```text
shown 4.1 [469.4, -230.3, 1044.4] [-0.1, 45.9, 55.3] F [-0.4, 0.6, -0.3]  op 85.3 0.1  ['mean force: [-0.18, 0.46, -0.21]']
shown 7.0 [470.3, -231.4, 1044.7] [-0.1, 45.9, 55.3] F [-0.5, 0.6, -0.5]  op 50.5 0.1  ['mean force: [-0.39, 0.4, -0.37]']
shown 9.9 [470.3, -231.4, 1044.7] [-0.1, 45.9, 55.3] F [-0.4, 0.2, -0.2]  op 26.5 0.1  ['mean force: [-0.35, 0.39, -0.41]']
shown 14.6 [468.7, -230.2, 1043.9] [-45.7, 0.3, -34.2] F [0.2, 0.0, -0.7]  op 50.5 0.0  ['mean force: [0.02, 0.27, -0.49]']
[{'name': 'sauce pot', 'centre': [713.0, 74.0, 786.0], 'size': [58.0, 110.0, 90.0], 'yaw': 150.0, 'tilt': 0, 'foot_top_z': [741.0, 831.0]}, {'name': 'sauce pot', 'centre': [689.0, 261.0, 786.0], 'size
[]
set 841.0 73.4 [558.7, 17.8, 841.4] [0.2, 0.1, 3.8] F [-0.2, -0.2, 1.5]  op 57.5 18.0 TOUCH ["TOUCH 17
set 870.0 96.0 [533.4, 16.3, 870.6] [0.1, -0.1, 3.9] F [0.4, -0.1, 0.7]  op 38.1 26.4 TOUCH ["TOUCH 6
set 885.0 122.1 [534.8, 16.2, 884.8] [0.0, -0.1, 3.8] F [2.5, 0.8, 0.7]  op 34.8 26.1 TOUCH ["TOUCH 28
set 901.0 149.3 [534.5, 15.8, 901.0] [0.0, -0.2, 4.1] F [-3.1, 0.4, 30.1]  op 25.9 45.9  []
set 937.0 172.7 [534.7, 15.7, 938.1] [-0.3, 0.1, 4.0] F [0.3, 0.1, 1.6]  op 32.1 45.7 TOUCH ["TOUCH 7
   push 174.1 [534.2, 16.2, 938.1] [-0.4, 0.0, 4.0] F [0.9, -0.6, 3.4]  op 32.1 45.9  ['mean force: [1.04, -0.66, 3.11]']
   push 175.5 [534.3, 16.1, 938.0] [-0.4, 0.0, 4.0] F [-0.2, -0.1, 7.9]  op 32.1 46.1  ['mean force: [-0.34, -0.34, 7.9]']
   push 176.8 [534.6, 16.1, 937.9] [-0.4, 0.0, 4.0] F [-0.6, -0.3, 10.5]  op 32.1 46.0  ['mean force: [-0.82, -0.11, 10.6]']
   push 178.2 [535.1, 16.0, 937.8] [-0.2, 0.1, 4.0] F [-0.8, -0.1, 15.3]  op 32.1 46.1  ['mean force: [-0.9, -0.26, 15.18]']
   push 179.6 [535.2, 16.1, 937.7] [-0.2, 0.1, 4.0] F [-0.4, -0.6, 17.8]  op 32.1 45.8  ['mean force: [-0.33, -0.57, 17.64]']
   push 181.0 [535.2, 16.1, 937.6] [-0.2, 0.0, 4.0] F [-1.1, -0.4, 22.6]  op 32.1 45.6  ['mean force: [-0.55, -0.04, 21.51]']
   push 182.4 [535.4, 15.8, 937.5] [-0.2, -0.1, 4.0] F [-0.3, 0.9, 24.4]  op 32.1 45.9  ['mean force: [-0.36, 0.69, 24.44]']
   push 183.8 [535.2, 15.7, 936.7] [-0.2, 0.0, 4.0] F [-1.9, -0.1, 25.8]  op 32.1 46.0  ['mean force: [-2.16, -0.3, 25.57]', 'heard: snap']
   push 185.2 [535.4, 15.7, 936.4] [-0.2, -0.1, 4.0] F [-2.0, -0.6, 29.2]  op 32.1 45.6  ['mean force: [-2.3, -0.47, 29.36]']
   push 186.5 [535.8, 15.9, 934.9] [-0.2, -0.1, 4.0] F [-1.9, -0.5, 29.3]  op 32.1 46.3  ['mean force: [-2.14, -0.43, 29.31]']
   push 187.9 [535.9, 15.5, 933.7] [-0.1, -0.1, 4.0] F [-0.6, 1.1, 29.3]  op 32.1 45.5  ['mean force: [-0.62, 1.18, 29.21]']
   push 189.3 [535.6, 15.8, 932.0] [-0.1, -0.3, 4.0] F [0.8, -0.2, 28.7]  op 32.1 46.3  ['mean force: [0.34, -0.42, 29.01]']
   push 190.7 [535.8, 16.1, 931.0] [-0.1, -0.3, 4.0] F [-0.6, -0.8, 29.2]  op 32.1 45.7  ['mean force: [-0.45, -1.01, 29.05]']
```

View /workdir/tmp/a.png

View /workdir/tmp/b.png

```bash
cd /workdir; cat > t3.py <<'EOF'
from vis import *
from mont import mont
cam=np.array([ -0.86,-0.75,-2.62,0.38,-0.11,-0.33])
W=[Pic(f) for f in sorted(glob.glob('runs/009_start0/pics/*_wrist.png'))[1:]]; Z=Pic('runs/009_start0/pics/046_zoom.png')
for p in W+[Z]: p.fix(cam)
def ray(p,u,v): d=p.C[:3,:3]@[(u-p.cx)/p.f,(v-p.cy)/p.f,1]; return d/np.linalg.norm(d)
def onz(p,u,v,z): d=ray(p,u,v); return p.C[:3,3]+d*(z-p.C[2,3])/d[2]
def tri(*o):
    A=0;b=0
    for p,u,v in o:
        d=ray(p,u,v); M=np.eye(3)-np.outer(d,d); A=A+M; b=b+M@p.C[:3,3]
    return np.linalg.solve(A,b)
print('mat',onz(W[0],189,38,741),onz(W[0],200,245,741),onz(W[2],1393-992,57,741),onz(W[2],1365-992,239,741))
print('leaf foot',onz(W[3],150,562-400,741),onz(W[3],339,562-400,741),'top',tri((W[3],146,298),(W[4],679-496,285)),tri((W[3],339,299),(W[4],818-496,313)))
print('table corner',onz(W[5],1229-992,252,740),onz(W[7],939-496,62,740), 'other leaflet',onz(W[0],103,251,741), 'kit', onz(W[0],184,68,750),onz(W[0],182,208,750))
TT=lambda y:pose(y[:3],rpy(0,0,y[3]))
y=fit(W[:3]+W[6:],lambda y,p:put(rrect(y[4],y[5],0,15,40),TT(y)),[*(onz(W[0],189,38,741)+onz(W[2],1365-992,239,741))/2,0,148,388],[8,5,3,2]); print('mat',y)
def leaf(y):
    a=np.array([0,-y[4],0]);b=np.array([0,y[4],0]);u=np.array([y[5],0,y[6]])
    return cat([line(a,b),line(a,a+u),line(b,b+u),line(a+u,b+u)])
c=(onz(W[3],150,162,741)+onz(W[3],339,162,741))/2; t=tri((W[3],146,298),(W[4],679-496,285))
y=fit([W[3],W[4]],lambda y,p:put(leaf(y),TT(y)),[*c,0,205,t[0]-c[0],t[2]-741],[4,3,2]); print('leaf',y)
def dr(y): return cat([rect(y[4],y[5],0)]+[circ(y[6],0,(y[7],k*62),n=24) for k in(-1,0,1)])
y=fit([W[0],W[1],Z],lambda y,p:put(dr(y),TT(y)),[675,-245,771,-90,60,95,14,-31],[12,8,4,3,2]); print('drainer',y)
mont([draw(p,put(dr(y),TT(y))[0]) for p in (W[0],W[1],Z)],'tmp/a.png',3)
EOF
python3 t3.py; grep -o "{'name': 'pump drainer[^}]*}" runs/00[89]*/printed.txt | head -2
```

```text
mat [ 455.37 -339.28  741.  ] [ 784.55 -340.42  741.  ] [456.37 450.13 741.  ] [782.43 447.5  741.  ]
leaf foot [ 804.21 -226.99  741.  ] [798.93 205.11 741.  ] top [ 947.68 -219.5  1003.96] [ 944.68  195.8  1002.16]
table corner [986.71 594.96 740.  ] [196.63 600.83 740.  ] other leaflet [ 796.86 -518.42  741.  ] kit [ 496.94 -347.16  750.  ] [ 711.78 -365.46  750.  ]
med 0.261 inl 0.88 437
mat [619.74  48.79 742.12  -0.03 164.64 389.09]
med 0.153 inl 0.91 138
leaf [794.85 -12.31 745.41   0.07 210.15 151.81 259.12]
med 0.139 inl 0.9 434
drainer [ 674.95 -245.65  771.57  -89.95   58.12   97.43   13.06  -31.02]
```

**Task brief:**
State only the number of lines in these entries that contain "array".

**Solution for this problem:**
2